Пятая печать — страница 26 из 37

Кирай налил вина и ему. Со словами:

– Ну вот, господин разумник! И к чему было огород городить? Кто как думает да кто как считает? Поняли теперь, что все это чушь собачья?

– И вы тоже, – обратился к нему столяр, – пришли к этой мысли, господин Кирай?

– Это я-то? Шутить изволите, дорогой друг Ковач! Вы полагаете, у меня не было более важных дел, чем занимать свой ум этой ерундой? За кого вы меня принимаете?

– Я вас серьезно спрашиваю, господин Кирай.

– Ах так? А я разве не серьезно вам отвечаю? Кто я вам? Армия спасения, светоч богословия или кто? Как будто мне по ночам больше нечем заняться.

– Особенно когда в портфеле грудинка, – подхватил трактирщик.

– Вот именно, – сказал книжный агент. – В кои веки добыл человек приличный продукт и может пойти домой приготовить деликатес – разве будет он медитацией заниматься. Вы меня тоже за идиота держите?

– И сколько она потянула, грудинка ваша? – спросил трактирщик.

– Да ведь я говорил – большой словарь Цуцора—Фогараши пришлось отдать.

– Я имел в виду – сколько в ней было весу?

– А-а! Полтора кило.

– Ну, это уже кое-что. И как вы ее приготовили? В самом деле салями ее начинили?
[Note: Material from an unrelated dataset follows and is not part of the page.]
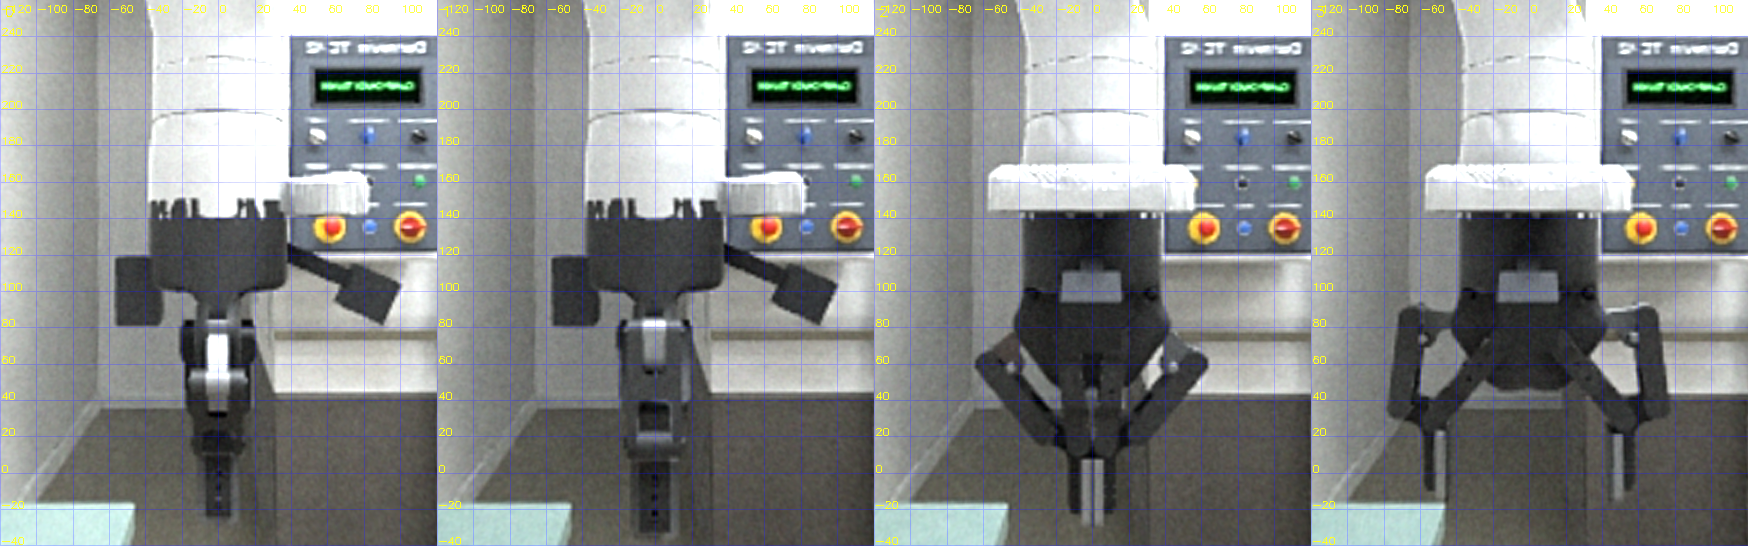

– Послушайте, Бела, дружище. Если вам так уж хочется поглумиться, поищите кого другого, а со мной эти штуки бросьте. Да, начинил, и что в этом такого? Главное – я пришел домой и взялся за приготовление ужина, вместо того чтобы медитировать над какой-то там ерундой да разглядывать собственный пуп – не вырастет ли из него цветок. По дому распространяется божественный аромат, шкворчит жир, жарится мясо – что может быть лучше?

– Ничего, – согласился трактирщик. – Вокруг этого и вращается мир.

Ковач посмотрел на хозяина трактира:

– А вы тоже над этим вопросом не думали?

– Как же! До самого утра глаз не сомкнул. Вы разве не слышали скрип кровати? Это я ворочался, до самого открытия голову ломал. А как же иначе?

– Я вас серьезно спрашиваю, – сказал Ковач и, посмотрев на Дюрицу, опять перевел взгляд на трактирщика.

Дружище Бела взглянул на столяра и, тряхнув головой, рассмеялся:

– Вас и впрямь ангелы вознесут. Вы, значит, в самом деле считаете, что я мог хоть минуту над этим размышлять?

– Я так думал.

– Я думал, я думал! Может, вам спиритизмом заняться? Этот наш часовщик вертит вами как хочет. А вы и рады. Вы бы лучше спросили его, раз такой любопытный, чем он сам по ночам занимается и кого бы выбрал из тех двоих.

Книжный агент вскинул голову.

– И то верно, – посмотрел он на Дюрицу. – Справедливо замечено. Ну-ка, ну-ка, скажите, маэстро Дюрица! Только не надо увиливать.

– По совести говоря, – неуверенно начал Ковач, повернувшись к часовщику, – это и мне интересно знать, господин Дюрица. Я, конечно, не настаиваю, но все же – словом, мне тоже хотелось бы знать, кого выбрали вы.

Кирай не сводил глаз с часовщика. Трактирщик, глядя на Дюрицу, расплылся в ухмылке.

Дюрица пожал плечами:

– Не знаю, дружище Ковач. Понятия не имею.

– То есть как это понятия не имеете? – воскликнул книжный агент. – Извольте вести себя честно. Это как раз тот случай, когда, как говорят англичане, неприлично держать пари о том, в чем вы сами уверены. Только здесь все наоборот – речь о том, чтобы вы других… – Он замолчал, потом кивнул в сторону Ковача: – К примеру, вон мастера Ковача, не доставали такими вопросами, на которые сами ответить не можете. Или играйте по совести, или никак не играйте.

Дюрица откинулся на спинку стула:

– О, вы нервничаете, мой эйропейский друг. Вам разве не все равно, что я отвечу? Вас эта проблема не волнует, вот и не вмешивайтесь.

– И правда, меня она не волнует, – пожал плечами Кирай. – Вот ни на столечко, – показал он кончик мизинца.

– Тогда почему вы так нервничаете? Предоставьте это нам с Ковачем.

– По совести говоря, – признался трактирщик, – меня это дело тоже не так волнует, чтобы ломать над ним голову, но приличия есть приличия. Дело всего лишь в этом. Так что извольте ответить, раз уж вы завели друга Ковача.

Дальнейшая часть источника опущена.